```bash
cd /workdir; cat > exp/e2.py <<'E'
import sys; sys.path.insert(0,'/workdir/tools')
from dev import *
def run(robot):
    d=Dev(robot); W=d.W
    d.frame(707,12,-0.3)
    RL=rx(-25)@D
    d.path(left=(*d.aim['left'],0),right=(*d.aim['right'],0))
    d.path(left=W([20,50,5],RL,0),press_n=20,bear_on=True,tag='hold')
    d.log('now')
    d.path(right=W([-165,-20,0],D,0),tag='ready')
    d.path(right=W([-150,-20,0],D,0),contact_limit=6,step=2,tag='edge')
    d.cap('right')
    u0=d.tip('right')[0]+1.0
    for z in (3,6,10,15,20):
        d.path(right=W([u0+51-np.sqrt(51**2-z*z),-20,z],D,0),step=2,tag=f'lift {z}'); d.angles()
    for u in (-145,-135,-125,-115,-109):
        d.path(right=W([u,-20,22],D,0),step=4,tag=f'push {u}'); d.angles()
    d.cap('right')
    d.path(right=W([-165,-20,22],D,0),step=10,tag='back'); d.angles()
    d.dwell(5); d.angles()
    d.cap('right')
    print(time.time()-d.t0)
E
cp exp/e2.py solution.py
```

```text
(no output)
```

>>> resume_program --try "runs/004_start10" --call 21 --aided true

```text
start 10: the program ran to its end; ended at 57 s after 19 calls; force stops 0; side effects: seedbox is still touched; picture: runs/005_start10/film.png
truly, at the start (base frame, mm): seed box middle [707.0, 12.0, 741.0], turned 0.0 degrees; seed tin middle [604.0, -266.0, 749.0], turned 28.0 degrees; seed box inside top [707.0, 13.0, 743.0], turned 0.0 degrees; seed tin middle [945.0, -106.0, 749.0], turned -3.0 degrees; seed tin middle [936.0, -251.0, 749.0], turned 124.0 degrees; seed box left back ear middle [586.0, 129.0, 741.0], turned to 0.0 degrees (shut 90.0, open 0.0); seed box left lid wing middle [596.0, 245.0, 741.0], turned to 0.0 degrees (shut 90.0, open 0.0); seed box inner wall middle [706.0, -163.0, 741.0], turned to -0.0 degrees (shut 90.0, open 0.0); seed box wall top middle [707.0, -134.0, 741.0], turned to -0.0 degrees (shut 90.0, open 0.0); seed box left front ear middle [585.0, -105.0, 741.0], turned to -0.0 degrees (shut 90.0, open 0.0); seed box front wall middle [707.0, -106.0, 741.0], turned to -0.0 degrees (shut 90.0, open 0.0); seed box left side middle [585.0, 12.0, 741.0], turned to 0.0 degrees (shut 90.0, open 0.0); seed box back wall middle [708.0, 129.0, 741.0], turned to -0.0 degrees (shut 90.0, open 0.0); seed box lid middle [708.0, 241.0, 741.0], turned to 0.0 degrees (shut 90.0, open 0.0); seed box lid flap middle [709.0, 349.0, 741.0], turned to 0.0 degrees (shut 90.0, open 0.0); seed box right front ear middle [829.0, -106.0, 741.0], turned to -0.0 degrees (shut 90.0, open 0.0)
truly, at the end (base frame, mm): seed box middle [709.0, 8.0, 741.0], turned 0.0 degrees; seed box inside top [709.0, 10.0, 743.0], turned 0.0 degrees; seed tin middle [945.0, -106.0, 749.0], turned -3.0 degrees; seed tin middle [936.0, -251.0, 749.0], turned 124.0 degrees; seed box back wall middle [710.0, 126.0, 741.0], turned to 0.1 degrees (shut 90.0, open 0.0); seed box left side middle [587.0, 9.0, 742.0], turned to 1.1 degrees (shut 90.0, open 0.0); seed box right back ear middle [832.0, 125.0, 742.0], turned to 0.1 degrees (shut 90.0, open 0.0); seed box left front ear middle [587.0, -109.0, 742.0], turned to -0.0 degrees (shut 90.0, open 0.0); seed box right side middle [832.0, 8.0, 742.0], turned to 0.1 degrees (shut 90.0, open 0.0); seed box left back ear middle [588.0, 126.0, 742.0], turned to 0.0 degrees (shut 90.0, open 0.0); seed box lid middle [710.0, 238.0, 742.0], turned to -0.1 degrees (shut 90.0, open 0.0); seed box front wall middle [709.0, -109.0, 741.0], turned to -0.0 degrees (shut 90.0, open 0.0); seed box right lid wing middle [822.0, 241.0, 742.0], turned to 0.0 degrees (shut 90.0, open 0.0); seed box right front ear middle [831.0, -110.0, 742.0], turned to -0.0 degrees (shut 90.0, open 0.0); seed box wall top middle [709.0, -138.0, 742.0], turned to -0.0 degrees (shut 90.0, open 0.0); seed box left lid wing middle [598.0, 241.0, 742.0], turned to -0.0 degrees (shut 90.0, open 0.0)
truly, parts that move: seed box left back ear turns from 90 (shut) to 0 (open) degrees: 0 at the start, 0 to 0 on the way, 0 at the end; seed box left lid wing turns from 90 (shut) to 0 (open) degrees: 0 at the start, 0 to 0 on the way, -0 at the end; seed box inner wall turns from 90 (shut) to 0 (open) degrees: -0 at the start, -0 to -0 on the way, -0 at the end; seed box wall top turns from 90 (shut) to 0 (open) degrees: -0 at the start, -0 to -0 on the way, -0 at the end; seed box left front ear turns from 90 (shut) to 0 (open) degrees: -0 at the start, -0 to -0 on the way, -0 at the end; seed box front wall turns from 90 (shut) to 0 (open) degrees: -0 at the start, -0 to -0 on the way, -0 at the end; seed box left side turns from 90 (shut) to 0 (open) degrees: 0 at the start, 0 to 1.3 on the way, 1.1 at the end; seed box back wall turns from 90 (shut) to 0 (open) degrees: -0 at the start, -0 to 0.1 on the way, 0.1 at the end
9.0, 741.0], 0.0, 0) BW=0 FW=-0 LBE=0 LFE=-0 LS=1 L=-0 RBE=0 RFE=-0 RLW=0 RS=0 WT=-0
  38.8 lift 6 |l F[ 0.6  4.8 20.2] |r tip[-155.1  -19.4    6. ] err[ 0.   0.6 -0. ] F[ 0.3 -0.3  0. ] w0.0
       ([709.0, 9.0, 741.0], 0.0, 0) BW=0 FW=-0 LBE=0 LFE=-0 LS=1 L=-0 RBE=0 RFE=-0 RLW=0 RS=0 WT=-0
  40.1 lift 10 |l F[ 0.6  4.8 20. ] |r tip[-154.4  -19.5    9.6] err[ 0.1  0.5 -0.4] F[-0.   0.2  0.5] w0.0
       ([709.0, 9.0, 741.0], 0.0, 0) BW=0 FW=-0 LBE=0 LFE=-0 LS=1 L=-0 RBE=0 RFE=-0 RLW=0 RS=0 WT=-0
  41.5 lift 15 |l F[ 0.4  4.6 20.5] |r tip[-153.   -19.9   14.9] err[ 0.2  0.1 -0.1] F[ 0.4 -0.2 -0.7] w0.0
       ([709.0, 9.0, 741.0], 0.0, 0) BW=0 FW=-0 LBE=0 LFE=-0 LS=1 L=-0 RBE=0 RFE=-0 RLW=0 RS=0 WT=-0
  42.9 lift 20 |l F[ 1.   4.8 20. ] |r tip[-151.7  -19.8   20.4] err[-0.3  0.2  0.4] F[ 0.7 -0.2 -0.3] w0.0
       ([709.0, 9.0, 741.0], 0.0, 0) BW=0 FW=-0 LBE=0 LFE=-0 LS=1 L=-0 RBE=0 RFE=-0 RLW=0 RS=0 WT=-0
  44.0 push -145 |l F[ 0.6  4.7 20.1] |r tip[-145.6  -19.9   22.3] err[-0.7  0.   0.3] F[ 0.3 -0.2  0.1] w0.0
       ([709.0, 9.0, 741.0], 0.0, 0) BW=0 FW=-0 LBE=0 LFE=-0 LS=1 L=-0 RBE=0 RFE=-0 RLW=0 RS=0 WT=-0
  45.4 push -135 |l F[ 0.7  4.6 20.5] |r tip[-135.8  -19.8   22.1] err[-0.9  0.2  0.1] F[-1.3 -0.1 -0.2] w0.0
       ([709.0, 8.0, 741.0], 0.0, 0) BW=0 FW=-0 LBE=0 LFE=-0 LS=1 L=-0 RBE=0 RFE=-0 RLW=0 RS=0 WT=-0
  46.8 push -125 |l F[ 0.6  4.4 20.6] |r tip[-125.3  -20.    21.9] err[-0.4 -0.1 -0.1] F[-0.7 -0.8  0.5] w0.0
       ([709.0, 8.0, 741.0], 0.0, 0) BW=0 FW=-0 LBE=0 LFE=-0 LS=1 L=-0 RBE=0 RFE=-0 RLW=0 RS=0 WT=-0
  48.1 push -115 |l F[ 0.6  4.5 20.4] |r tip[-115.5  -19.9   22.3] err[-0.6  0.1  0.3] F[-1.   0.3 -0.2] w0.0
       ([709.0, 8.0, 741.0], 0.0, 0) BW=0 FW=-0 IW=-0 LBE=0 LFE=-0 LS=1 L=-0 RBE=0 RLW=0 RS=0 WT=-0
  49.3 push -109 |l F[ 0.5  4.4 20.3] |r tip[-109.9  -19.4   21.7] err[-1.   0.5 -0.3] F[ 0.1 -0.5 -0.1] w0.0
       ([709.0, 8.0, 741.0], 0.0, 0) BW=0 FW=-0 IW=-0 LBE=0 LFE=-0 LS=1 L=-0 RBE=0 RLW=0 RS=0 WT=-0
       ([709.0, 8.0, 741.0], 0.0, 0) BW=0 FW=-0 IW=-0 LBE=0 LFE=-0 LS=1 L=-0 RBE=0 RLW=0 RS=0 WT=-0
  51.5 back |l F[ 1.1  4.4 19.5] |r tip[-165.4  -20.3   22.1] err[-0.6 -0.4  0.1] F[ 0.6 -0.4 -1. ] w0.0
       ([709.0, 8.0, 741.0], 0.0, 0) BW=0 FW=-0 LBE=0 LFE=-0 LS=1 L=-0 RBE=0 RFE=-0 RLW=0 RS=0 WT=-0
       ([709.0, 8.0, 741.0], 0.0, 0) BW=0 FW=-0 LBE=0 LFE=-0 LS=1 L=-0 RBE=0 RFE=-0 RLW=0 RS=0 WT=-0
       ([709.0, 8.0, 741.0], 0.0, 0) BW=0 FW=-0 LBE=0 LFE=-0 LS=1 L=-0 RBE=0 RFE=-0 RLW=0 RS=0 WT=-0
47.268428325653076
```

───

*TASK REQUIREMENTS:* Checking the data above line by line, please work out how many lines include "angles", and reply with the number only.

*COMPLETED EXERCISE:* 4